What's the fastest way to get a non-paying tenant out in Hazard?

The fastest way is to serve the 7-day pay-or-quit notice promptly after rent is late. If they don't pay or leave, file for eviction in court immediately after the 7 days are up. Don't delay; every day you wait is lost rent. Sometimes, "cash for keys" can be even faster if the tenant agrees to move out quickly.

Q2

Can I evict a tenant in Hazard for no reason?

If you have a month-to-month lease, yes, you can terminate the tenancy without cause by providing a 30-day notice. If it's a fixed-term lease, you generally need a lease violation (like non-payment) to evict before the lease term ends. Nebraska does not have statewide just-cause eviction requirements.

Q3

How much notice do I need to give for a rent increase in Hazard?

Nebraska law requires a 30-day written notice for any rent increase. Make sure your lease allows for rent increases and specifies the notice period, even if it defaults to 30 days under state law. Always provide clear, written notice.

Q4

What if my tenant claims the property is unlivable to avoid eviction?

This is a common defense tactic. You must ensure your property meets all health and safety codes. Keep meticulous records of all maintenance requests and repairs. If a tenant raises habitability issues, address them promptly and document your actions. If they bring this up in court, your documentation will be crucial. This is a situation where calling an attorney is a good idea.

Q5

Can I keep the security deposit for unpaid rent in Hazard?

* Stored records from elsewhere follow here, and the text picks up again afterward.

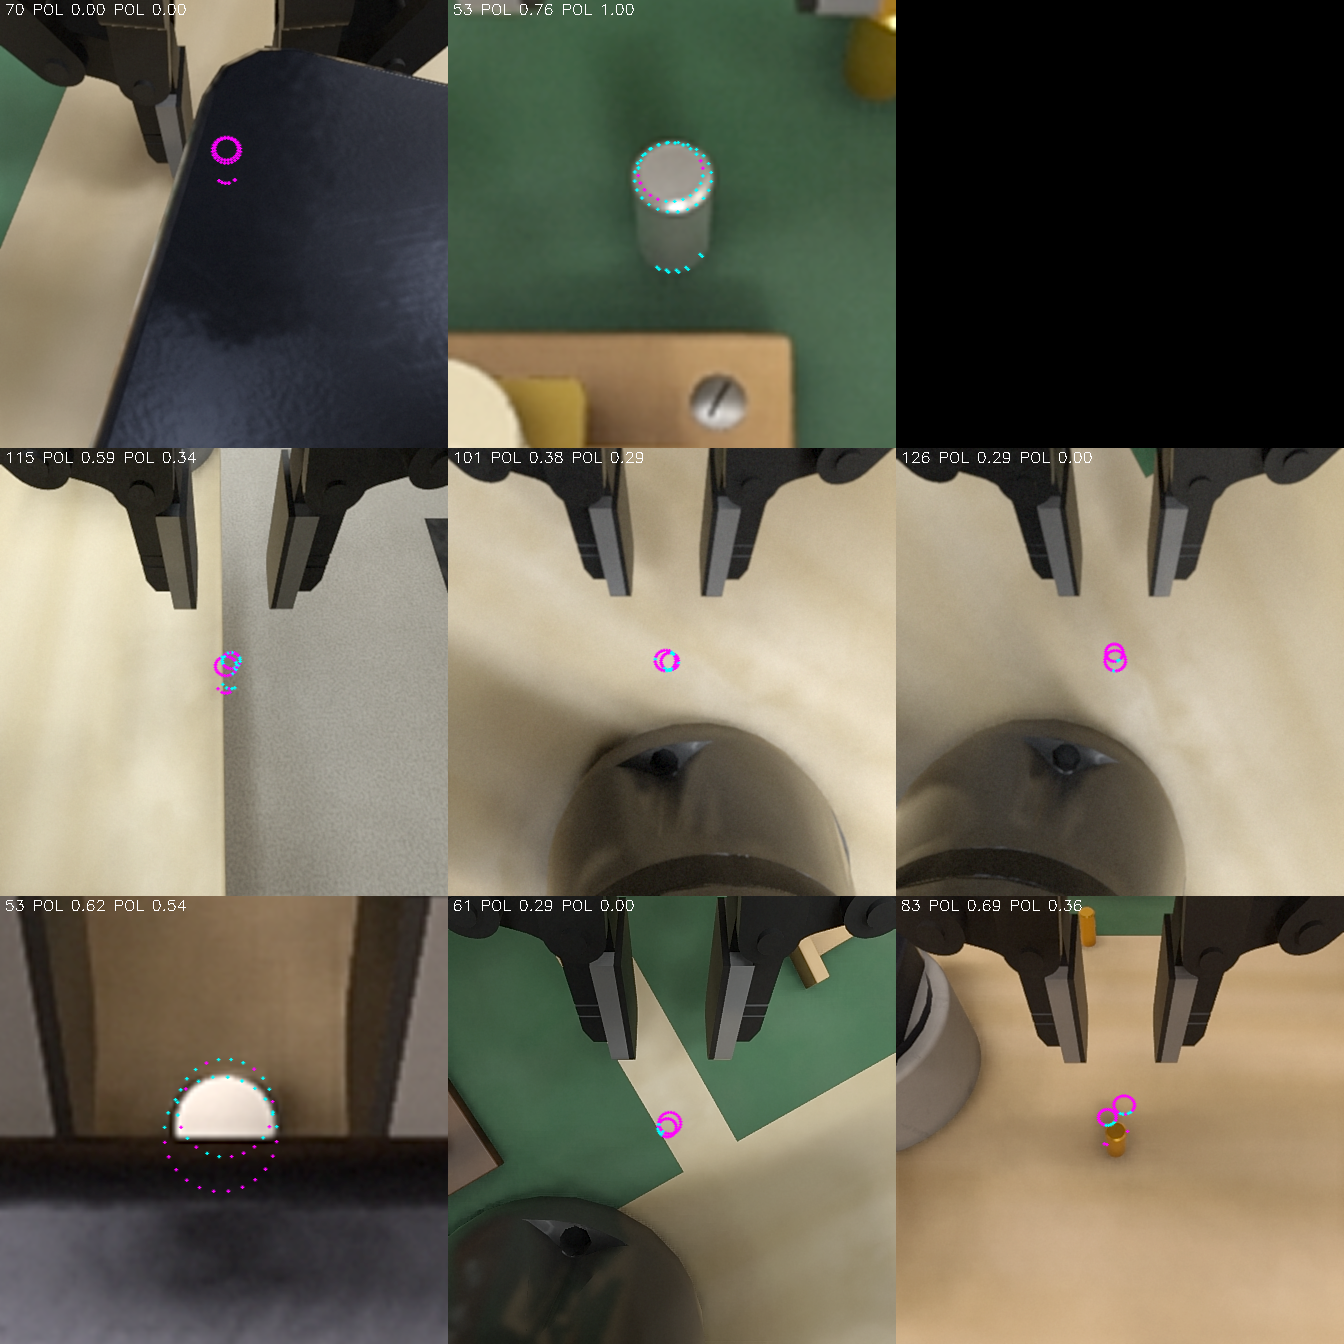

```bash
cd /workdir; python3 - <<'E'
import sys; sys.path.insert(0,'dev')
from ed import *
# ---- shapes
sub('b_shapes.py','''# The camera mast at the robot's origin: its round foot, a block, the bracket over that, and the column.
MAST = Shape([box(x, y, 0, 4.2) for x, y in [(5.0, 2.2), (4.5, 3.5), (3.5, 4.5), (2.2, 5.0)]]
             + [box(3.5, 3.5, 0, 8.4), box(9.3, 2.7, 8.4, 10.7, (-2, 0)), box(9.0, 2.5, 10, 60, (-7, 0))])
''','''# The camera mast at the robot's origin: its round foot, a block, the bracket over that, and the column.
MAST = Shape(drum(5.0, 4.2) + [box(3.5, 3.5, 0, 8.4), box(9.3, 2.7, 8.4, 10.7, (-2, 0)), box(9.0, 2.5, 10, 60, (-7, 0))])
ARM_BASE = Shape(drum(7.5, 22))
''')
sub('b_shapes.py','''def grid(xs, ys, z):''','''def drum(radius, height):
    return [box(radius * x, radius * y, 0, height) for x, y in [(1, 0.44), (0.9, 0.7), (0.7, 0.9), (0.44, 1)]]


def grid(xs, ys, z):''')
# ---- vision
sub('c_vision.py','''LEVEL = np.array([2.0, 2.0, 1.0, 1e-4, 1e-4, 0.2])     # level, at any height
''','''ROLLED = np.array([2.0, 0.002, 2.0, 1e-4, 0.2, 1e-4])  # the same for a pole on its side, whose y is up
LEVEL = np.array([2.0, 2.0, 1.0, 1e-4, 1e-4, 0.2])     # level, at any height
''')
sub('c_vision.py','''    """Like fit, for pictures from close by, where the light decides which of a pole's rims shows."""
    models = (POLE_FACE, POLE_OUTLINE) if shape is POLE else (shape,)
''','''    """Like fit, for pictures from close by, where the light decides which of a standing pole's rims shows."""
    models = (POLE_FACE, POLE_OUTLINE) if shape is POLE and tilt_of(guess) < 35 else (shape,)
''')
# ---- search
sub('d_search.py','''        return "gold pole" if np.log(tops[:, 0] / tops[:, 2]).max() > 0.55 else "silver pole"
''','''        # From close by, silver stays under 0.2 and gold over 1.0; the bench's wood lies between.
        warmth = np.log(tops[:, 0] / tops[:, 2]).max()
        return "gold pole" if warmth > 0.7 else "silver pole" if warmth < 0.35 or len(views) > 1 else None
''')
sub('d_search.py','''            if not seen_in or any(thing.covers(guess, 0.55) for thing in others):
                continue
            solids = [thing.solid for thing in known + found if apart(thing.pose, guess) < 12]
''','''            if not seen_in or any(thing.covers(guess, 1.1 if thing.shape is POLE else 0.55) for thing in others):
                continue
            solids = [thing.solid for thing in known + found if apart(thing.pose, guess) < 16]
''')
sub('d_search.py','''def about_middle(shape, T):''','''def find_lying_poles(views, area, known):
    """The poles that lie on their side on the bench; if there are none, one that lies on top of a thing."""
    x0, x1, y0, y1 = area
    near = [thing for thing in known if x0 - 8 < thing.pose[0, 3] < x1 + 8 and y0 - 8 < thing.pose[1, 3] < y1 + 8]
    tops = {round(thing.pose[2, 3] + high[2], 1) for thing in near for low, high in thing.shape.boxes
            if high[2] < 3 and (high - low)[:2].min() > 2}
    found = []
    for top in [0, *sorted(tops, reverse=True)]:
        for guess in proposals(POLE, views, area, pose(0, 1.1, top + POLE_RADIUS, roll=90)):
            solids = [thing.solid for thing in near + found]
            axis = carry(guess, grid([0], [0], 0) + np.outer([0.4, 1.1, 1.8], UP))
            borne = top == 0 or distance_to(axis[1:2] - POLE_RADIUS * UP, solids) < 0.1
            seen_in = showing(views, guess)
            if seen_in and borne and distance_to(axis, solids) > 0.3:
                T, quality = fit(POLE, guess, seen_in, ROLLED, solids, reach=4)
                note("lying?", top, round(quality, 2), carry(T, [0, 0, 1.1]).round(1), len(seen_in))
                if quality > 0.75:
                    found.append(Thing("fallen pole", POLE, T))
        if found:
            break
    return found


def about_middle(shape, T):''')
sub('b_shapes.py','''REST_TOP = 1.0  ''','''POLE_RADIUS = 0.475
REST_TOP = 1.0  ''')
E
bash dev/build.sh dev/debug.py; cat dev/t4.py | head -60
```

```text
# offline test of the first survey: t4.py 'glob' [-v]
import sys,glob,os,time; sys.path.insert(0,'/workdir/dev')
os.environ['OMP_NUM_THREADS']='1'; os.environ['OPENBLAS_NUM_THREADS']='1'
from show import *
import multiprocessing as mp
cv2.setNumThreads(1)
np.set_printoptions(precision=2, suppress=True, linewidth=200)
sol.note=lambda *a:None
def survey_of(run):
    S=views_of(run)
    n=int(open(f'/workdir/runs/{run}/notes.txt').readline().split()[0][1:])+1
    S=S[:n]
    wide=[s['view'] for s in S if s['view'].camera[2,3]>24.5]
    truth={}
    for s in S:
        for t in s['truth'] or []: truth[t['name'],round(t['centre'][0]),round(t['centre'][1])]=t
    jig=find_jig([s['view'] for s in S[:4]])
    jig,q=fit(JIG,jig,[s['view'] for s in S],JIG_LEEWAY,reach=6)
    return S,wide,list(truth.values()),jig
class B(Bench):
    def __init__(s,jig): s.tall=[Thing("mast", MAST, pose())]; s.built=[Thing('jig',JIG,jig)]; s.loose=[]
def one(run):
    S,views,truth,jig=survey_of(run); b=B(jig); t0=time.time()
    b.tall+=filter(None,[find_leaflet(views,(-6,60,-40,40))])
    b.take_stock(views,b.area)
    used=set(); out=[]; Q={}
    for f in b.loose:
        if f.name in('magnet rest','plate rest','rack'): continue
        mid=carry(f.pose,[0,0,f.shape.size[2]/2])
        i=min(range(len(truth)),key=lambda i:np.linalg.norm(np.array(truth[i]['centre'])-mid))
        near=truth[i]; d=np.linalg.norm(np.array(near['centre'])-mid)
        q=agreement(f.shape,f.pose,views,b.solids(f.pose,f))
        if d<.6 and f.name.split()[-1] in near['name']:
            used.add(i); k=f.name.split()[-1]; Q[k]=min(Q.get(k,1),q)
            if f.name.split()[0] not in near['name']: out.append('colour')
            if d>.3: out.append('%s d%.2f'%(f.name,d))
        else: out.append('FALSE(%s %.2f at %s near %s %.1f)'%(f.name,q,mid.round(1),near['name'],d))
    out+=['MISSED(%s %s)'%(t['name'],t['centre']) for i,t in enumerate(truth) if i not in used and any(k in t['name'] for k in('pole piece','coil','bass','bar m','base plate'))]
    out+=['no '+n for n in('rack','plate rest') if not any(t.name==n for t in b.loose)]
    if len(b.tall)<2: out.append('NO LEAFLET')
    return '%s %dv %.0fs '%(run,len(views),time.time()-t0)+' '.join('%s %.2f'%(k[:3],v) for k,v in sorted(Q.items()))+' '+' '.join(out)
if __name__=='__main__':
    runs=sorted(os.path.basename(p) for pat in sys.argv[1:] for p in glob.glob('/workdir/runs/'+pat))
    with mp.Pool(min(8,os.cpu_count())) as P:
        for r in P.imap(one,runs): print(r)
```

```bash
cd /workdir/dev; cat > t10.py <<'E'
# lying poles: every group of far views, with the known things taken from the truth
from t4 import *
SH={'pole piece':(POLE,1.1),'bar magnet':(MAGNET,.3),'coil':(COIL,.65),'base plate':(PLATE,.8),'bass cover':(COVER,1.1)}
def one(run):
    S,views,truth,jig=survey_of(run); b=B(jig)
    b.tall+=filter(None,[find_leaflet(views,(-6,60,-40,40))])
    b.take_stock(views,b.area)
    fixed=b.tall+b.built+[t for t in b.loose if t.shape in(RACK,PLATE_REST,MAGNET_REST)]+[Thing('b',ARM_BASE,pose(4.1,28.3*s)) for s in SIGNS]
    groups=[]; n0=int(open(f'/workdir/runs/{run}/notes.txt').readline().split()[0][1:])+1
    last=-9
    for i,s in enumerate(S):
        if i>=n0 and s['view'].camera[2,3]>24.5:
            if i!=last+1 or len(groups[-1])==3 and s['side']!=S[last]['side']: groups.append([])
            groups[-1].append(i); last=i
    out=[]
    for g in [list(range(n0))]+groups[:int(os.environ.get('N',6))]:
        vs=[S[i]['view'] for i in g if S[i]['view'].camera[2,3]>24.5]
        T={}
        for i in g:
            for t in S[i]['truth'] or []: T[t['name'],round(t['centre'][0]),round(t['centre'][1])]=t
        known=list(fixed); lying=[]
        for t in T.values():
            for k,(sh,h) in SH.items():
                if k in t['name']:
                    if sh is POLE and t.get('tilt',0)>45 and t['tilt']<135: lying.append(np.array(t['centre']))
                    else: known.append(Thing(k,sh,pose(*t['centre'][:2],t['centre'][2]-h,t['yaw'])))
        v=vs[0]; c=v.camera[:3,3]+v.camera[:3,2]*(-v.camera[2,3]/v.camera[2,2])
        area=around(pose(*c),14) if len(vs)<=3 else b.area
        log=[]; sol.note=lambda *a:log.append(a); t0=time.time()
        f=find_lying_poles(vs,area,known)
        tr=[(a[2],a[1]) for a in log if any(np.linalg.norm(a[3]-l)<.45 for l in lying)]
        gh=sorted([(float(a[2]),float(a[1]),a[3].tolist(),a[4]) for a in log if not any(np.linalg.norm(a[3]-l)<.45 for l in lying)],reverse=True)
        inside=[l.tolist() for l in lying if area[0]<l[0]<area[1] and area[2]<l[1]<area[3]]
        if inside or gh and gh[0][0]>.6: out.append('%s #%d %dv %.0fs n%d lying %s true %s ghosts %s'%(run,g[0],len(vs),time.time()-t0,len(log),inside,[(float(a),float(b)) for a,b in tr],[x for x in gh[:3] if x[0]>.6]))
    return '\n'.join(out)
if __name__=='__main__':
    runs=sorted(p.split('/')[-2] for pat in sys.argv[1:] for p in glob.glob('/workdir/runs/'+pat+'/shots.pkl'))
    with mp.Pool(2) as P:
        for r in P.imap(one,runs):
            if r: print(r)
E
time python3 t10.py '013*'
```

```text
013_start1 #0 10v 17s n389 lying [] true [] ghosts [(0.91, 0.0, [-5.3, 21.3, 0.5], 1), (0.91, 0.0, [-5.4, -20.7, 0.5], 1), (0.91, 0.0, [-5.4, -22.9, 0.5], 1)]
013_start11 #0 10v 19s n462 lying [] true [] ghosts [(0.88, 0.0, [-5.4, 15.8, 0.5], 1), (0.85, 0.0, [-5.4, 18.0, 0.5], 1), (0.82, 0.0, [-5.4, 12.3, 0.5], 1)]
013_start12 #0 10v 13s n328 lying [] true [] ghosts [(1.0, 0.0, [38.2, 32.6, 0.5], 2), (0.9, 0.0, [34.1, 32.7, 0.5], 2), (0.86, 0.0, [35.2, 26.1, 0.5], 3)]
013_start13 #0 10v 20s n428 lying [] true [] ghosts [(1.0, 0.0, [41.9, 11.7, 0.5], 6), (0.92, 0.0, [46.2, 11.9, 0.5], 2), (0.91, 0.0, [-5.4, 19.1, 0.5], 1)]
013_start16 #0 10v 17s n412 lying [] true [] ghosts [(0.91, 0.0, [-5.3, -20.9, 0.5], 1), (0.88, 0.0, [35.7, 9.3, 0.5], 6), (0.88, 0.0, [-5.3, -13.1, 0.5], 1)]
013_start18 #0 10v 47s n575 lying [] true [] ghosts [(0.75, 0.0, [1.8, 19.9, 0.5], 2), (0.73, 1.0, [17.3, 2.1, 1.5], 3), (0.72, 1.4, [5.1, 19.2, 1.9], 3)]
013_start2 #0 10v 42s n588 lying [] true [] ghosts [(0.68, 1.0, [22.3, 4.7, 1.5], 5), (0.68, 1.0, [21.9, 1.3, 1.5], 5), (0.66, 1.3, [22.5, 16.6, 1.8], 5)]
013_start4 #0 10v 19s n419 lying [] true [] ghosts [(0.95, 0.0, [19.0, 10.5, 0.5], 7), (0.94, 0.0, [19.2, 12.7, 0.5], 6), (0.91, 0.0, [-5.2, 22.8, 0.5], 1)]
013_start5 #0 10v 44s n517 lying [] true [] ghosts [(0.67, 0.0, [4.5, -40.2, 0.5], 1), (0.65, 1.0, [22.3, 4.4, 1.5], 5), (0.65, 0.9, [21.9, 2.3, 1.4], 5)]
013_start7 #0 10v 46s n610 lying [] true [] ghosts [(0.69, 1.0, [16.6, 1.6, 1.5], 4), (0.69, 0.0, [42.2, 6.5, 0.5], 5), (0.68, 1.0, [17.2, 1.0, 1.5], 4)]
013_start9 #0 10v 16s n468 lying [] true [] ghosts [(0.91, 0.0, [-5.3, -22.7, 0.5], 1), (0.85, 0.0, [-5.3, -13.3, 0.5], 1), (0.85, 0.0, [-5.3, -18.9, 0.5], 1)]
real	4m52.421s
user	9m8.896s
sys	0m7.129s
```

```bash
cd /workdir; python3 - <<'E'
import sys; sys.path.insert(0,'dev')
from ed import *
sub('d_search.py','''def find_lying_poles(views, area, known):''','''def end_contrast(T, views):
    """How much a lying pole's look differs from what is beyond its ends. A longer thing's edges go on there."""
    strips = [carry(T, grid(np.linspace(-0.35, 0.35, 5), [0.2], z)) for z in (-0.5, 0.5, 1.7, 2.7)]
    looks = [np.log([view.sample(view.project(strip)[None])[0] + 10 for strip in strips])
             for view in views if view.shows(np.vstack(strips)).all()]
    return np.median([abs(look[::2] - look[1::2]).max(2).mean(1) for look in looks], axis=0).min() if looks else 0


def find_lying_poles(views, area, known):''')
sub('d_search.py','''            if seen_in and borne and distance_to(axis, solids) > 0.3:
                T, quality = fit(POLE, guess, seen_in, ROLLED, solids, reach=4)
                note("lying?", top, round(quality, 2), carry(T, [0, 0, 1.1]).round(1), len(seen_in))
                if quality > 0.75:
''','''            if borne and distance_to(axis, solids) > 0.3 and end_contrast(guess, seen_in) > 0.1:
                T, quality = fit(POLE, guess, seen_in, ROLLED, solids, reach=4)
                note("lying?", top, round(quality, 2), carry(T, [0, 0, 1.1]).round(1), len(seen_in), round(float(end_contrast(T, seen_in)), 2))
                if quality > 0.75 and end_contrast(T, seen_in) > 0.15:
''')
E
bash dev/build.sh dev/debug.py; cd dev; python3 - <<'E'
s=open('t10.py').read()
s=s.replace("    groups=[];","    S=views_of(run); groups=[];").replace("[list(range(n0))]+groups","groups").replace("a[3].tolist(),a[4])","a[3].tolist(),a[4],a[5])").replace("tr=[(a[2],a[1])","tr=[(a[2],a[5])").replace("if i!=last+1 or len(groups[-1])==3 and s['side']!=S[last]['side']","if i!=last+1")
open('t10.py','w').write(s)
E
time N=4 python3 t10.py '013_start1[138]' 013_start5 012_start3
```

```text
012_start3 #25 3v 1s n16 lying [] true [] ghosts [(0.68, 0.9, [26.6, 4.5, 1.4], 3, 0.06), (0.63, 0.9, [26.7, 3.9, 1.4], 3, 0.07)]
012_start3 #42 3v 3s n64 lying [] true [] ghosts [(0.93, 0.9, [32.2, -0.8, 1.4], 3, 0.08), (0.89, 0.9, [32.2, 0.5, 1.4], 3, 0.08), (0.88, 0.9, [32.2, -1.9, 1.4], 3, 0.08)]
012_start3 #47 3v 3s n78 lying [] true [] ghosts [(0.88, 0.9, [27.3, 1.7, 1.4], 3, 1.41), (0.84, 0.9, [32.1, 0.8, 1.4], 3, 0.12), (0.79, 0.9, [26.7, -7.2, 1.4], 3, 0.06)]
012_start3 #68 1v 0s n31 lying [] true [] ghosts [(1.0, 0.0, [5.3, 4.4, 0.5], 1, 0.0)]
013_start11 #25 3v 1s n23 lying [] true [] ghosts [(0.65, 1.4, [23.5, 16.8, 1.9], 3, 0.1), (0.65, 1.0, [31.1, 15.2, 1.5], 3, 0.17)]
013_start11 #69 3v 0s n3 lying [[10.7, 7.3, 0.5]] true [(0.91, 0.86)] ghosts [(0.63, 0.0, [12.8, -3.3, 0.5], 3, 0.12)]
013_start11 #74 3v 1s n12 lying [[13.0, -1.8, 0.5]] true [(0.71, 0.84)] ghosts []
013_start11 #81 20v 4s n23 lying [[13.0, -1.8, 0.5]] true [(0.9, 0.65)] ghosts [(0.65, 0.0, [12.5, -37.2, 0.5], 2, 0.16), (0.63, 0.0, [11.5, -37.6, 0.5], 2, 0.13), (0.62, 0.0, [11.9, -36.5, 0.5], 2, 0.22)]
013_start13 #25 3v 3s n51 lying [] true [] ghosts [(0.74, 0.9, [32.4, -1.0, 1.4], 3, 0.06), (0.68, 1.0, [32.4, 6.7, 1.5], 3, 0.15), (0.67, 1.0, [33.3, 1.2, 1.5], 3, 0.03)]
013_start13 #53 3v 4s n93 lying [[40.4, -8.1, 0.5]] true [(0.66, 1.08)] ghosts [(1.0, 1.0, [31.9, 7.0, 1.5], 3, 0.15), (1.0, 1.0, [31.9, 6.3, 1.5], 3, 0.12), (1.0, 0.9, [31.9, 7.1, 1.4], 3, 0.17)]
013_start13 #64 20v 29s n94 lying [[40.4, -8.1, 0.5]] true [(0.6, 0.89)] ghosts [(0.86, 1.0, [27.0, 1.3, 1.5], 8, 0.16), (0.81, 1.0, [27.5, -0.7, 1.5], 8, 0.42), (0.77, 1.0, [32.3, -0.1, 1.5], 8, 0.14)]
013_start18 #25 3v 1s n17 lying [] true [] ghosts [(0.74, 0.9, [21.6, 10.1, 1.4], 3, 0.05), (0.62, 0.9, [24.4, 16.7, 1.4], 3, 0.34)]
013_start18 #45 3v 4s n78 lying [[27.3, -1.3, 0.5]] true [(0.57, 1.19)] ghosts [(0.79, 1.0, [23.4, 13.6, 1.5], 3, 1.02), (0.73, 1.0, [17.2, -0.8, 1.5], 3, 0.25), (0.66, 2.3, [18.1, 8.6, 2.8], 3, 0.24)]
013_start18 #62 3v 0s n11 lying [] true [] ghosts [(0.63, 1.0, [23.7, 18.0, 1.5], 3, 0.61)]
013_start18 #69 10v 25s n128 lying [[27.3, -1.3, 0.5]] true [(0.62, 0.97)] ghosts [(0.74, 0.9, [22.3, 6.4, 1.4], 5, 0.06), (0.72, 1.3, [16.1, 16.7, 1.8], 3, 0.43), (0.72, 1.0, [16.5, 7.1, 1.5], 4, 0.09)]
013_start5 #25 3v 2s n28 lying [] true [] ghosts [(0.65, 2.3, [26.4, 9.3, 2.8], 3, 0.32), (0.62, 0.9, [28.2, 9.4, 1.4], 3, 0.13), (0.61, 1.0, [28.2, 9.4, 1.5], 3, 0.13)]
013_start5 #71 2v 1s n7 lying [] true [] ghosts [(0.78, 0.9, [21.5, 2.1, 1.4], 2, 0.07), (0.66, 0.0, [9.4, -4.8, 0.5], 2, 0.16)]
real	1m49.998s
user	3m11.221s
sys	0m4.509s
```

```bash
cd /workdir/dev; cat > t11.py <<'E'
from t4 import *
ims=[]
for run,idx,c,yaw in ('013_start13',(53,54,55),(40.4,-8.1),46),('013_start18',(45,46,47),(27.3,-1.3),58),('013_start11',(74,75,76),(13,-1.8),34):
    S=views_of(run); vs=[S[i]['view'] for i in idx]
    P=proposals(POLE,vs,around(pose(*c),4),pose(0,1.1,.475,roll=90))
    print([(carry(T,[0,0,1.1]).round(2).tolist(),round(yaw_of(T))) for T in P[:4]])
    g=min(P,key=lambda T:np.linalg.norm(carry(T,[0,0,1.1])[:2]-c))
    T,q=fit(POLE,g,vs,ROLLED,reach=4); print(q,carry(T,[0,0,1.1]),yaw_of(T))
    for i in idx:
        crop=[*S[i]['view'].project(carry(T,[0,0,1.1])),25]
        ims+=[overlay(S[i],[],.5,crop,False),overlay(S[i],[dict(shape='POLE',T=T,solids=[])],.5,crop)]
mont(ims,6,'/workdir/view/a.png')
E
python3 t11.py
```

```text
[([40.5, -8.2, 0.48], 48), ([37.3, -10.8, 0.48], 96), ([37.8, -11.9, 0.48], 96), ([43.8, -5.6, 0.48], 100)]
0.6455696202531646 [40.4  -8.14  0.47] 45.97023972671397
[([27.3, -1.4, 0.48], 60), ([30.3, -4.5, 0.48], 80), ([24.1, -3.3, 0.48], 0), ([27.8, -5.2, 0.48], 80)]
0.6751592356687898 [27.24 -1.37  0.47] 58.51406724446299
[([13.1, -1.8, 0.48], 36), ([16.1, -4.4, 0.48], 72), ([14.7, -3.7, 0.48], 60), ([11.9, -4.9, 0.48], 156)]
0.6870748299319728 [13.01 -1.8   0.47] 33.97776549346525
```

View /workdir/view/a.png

Yes, under Nebraska law, you can deduct unpaid rent, damages beyond normal wear and tear, and other legitimate costs from the security deposit. You must provide an itemized statement of deductions within 14 days of the tenant vacating the property. Be specific and keep receipts for any repair costs.

06Score

What this score means for landlords2

A 2.6/10 places Hazard in the 68th percentile of Nebraska cities on the Eviction Risk Score index. The score is the average of the nine sub-axes, all calibrated on a national 1 to 10 scale where 1 is most landlord-friendly and 10 is most tenant-protective. The 50-year reconstruction shows this score has climbed steadily since 1976, a structural drift driven by court-calendar growth, rent-control adoption, and the rise of tenant-side legal aid. The trajectory matters more than the snapshot: the score is the climate, not the weather.